BENEFICIAL OWNERSHIP OF SECURITIES BY CERTAIN
BENEFICIAL OWNERS AND MANAGEMENT
The following table sets forth, as of November 21, 2007, the number of shares owned beneficially by (i) all shareholders known to the Company to own beneficially more than 5% of the Company’s shares; and (ii) all directors and officers as a group.
Name and Address | Number of Ordinary Shares Owned | Percent of Total Shares(1) | ||||||
---|---|---|---|---|---|---|---|---|
Systematic Financial Management LP | 1,096,285 | 5.3 | % | |||||
Arie Kilman(2) | 1,289,999 | 5.9 | % | |||||
All directors and officers as a group (12 persons)(3) | 1,910,009 | 8.4 | % |
(1) Percentages in the above table are based on 20,368,007 Ordinary Shares outstanding as of November 21, 2007 and do not include 1,647,594 Ordinary Shares held by two wholly owned subsidiaries of the Company. Pursuant to Israeli law, these shares do not confer upon our subsidiaries any voting rights (although such shares entitle their holders to participation rights upon distribution).
(2) Number of shares owned includes options currently exercisable to purchase [725,000] Ordinary Shares.
(3) Includes currently exercisable options to purchase Ordinary Shares and restricted share units (“RSUs”), allowing, in the aggregate, purchasing of 905,010 Ordinary Shares, held by certain directors and officers of the Company.
ITEM 1 – ELECTION OF DIRECTORS
Under the Company’s Articles of Association, the number of members of the Board of Directors shall be not less than three (3) and not more than twelve (12). The Board has set the current number of directors at five, of which two are outside directors.
The following nominees, all of which currently serve as directors of the Company, have advised the Company that they will continue to serve as directors if re-appointed. Relevant information on each of the nominees, including their principal occupation during at least the past five years, is provided below.
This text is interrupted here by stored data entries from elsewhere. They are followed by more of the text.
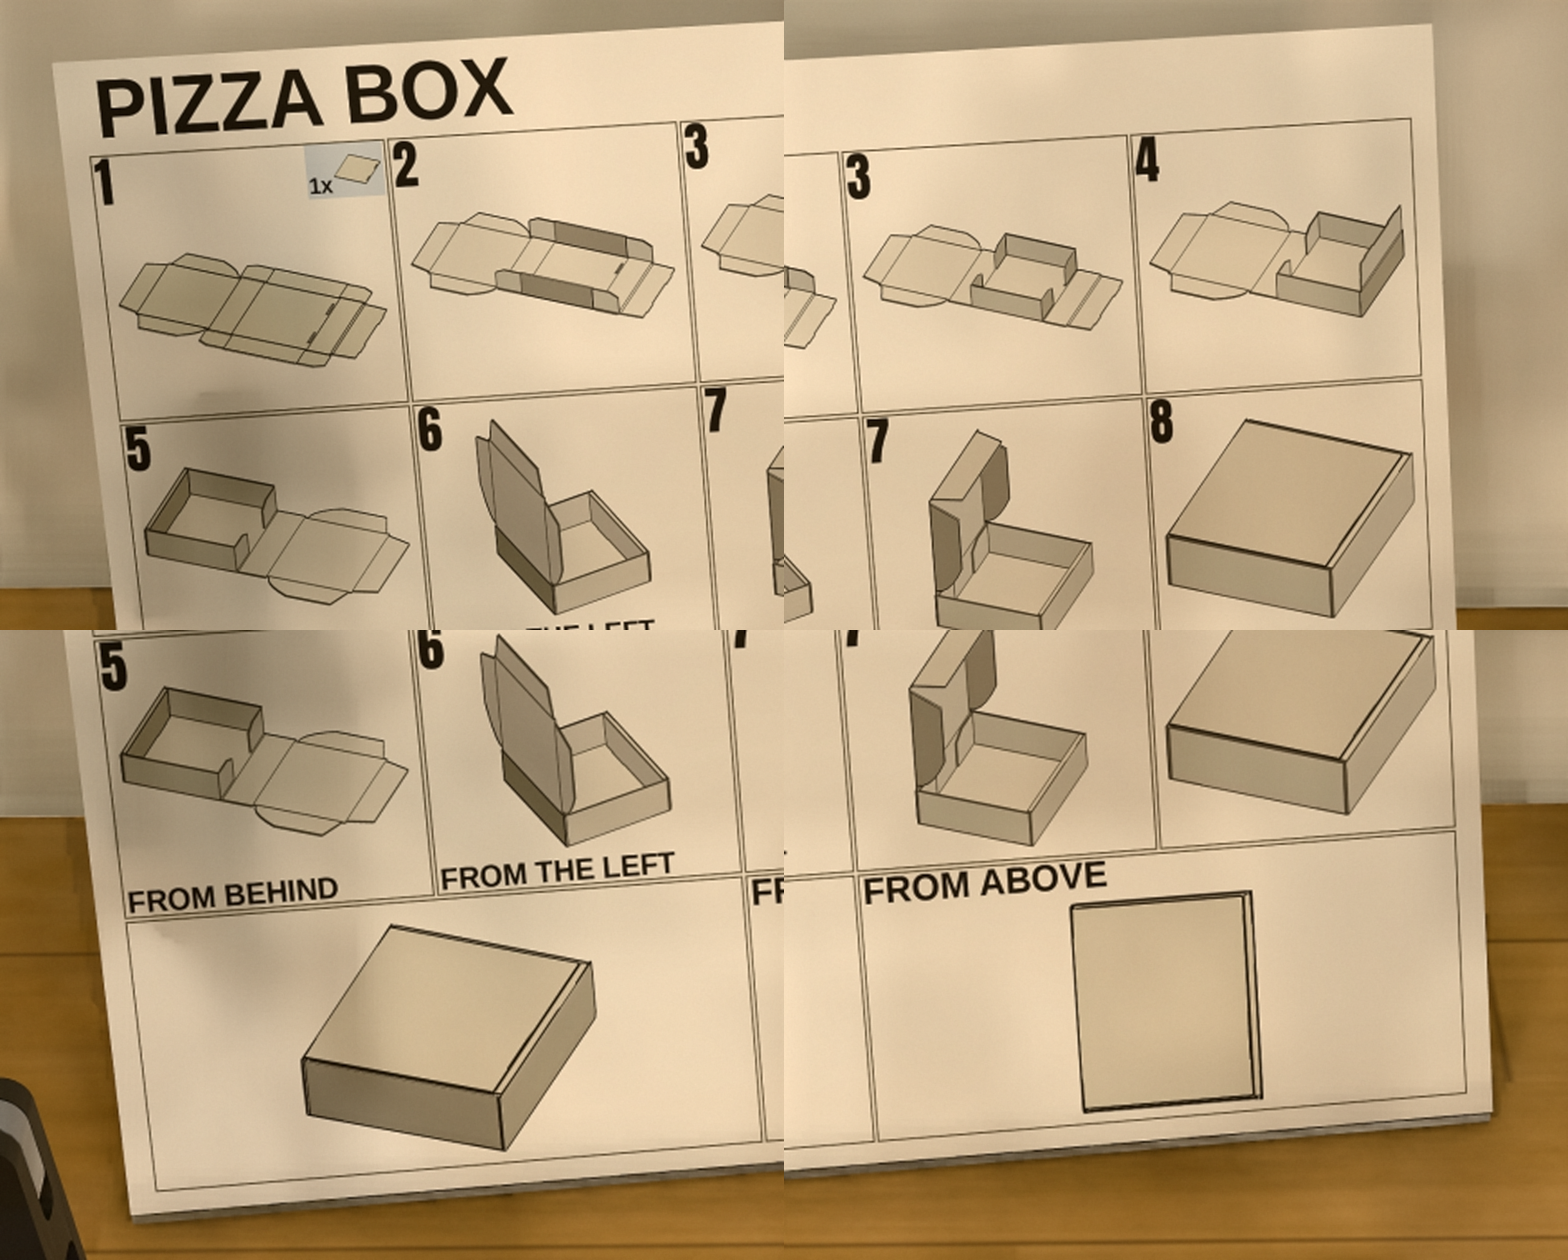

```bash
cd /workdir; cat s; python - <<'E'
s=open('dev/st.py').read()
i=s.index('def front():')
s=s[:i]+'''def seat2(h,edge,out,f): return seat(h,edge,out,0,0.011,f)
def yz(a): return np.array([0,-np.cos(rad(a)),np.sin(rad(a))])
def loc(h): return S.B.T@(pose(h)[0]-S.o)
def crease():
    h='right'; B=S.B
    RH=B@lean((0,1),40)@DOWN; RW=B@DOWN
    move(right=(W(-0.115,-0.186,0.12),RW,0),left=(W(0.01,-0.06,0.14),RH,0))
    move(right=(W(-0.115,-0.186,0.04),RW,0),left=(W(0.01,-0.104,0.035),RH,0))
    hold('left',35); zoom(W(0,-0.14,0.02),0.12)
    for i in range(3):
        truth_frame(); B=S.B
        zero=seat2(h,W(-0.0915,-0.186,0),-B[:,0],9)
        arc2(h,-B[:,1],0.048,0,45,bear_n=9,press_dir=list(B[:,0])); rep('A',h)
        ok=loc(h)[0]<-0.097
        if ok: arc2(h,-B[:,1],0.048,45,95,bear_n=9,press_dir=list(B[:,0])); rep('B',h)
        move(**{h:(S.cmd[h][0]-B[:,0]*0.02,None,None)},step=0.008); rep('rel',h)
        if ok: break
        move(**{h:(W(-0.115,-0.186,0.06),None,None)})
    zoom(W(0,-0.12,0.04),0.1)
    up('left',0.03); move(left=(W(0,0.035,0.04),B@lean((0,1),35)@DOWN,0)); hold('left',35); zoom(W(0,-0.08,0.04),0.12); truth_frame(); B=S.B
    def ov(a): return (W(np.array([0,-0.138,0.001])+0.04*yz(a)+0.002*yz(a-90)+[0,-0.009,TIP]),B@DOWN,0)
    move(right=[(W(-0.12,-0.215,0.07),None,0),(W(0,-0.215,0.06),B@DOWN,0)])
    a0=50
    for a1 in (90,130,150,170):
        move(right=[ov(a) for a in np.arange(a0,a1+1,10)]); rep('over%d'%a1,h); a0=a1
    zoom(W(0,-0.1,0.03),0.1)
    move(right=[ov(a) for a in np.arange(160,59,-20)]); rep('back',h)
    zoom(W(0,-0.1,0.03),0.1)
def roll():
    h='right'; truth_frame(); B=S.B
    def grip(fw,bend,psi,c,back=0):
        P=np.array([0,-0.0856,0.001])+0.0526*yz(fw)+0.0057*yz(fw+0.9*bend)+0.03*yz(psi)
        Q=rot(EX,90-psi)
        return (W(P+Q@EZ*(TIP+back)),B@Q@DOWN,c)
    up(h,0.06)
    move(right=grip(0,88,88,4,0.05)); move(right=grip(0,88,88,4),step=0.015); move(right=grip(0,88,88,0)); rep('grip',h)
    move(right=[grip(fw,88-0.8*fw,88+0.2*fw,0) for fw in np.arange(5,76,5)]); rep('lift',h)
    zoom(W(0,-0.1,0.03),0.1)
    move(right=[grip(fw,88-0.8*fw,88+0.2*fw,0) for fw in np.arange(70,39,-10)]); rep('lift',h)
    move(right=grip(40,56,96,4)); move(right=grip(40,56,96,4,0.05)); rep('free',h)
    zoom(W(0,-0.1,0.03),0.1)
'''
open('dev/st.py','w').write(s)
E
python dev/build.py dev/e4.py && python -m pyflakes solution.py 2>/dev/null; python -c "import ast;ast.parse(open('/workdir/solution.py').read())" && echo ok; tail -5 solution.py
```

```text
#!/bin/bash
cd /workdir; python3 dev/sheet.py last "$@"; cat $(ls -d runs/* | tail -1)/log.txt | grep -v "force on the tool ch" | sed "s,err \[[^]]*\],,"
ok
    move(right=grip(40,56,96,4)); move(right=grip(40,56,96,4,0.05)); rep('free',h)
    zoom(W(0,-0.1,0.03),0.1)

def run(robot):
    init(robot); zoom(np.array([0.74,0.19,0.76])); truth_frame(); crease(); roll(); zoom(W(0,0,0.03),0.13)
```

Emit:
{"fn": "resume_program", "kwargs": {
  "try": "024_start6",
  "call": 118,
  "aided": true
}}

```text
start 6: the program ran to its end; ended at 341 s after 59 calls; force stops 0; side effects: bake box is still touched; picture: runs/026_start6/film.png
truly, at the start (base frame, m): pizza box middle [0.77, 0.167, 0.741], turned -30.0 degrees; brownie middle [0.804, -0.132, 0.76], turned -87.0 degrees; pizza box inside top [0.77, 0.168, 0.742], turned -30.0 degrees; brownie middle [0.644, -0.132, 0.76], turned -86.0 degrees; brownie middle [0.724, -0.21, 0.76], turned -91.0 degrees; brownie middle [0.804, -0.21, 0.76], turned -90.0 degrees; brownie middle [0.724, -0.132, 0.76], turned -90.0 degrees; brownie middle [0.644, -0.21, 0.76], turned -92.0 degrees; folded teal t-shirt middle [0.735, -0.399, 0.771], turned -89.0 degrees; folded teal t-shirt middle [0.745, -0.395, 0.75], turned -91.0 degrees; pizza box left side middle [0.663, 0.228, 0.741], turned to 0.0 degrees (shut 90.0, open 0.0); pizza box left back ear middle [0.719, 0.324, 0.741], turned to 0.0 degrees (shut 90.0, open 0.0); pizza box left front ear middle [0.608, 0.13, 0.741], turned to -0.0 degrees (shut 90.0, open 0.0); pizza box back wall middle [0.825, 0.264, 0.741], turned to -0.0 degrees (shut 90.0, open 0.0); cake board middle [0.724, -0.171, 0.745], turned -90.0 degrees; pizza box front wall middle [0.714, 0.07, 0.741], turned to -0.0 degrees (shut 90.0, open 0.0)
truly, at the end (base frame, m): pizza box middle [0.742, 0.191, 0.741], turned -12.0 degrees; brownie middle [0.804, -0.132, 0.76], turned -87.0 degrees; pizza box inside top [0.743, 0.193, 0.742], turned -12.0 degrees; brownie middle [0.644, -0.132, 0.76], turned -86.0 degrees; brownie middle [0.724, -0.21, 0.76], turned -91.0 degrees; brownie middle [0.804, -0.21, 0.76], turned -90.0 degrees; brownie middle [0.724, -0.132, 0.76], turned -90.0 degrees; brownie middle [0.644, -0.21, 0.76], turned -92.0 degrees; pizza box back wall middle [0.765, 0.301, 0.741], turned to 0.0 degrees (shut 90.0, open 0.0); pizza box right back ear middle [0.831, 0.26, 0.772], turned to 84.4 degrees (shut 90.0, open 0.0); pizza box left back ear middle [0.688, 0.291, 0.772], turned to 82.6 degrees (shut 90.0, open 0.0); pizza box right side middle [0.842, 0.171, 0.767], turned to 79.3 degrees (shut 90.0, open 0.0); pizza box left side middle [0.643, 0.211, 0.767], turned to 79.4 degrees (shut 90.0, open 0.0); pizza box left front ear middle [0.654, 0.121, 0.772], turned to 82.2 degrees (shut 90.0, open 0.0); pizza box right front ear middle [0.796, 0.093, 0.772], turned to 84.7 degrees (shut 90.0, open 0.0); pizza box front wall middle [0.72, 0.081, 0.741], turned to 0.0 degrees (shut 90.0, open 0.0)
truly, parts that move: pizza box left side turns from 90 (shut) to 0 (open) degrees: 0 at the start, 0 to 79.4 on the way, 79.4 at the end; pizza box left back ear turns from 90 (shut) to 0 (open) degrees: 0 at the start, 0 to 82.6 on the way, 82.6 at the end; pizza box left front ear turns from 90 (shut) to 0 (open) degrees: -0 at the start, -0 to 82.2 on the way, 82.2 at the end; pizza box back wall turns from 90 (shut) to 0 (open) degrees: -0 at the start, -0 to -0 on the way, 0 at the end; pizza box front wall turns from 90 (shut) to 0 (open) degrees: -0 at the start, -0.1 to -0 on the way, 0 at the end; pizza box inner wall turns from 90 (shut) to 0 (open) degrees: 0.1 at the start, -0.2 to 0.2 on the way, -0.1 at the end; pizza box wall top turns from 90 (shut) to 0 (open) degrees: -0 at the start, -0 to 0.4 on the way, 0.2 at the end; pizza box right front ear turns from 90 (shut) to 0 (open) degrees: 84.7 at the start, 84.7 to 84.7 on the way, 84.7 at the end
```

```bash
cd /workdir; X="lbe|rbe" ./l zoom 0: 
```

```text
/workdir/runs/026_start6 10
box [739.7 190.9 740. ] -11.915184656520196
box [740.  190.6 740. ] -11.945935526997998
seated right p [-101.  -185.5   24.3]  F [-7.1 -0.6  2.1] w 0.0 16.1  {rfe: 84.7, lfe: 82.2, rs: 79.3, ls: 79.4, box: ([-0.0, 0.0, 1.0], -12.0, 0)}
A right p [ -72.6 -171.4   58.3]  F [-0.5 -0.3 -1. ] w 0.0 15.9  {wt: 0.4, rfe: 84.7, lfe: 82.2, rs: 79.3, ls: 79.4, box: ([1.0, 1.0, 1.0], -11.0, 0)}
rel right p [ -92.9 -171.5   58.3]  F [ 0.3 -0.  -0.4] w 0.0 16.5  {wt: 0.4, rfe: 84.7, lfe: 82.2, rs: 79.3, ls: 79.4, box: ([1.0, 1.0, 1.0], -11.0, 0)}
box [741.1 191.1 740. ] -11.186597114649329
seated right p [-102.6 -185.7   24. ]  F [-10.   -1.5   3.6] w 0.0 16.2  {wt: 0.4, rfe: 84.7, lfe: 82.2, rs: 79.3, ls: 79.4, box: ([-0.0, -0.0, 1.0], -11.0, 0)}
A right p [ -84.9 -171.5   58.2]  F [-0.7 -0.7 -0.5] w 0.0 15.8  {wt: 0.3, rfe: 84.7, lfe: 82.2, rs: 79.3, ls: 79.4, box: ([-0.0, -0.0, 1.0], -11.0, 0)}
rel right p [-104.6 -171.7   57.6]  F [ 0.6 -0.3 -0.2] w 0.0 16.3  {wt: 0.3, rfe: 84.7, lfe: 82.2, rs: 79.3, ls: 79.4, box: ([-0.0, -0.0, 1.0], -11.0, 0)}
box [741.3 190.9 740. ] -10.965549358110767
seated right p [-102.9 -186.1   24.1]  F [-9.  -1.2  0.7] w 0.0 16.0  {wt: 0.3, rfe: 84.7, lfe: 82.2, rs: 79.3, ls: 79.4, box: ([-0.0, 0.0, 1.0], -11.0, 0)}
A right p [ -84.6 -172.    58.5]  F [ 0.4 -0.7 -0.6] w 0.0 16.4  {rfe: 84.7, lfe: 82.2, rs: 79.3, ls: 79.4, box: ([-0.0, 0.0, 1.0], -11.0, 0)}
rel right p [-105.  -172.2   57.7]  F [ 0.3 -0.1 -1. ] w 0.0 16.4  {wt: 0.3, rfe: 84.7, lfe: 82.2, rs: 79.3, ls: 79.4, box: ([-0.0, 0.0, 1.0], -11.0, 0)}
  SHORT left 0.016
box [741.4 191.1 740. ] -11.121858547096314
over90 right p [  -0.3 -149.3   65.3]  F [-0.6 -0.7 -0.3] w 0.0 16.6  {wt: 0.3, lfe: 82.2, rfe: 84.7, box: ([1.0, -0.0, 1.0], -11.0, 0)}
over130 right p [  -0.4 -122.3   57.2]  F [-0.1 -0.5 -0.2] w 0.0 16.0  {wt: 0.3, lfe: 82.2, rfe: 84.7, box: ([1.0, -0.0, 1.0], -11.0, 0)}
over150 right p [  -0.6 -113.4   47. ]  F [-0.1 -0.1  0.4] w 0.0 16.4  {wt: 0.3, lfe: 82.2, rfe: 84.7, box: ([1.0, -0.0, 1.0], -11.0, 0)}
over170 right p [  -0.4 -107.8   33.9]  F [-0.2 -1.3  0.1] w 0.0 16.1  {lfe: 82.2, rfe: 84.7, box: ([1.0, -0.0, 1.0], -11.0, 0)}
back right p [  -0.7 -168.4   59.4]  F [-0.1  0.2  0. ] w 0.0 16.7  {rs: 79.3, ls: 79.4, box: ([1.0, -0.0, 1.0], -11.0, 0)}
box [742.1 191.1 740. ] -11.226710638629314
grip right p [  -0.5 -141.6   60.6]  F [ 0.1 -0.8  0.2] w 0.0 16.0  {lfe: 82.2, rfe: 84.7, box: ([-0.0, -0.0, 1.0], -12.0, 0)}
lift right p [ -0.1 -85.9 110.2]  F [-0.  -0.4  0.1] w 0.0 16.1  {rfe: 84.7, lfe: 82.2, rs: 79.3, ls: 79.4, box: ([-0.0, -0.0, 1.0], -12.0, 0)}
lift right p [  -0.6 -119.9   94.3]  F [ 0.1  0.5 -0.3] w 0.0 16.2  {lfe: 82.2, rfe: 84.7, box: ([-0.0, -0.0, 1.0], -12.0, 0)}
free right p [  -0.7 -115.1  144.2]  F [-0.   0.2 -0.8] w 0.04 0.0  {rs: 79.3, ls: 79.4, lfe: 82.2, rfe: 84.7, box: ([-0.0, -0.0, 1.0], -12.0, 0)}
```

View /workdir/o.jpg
Each of the nominees listed below shall hold office until the next Annual General Meeting and until his successor shall have duly taken office, unless his office is earlier vacated under any relevant provision of the Articles of Association of the Company.
Arie Kilman, age 54,has served as director and the Chief Executive Officer of the Company since 2003. Mr. Kilman has also served as President and Chief Executive Officer of BluePhoenix Solutions B.V. since its inception in October 2001. Mr. Kilman previously served as the President of Liraz, which he founded in 1984, and managed since then. From 1998 to July 2000, Mr. Kilman served as Chief Executive Officer of Level 8. Mr. Kilman holds a BA degree in economics and computer science from New York University.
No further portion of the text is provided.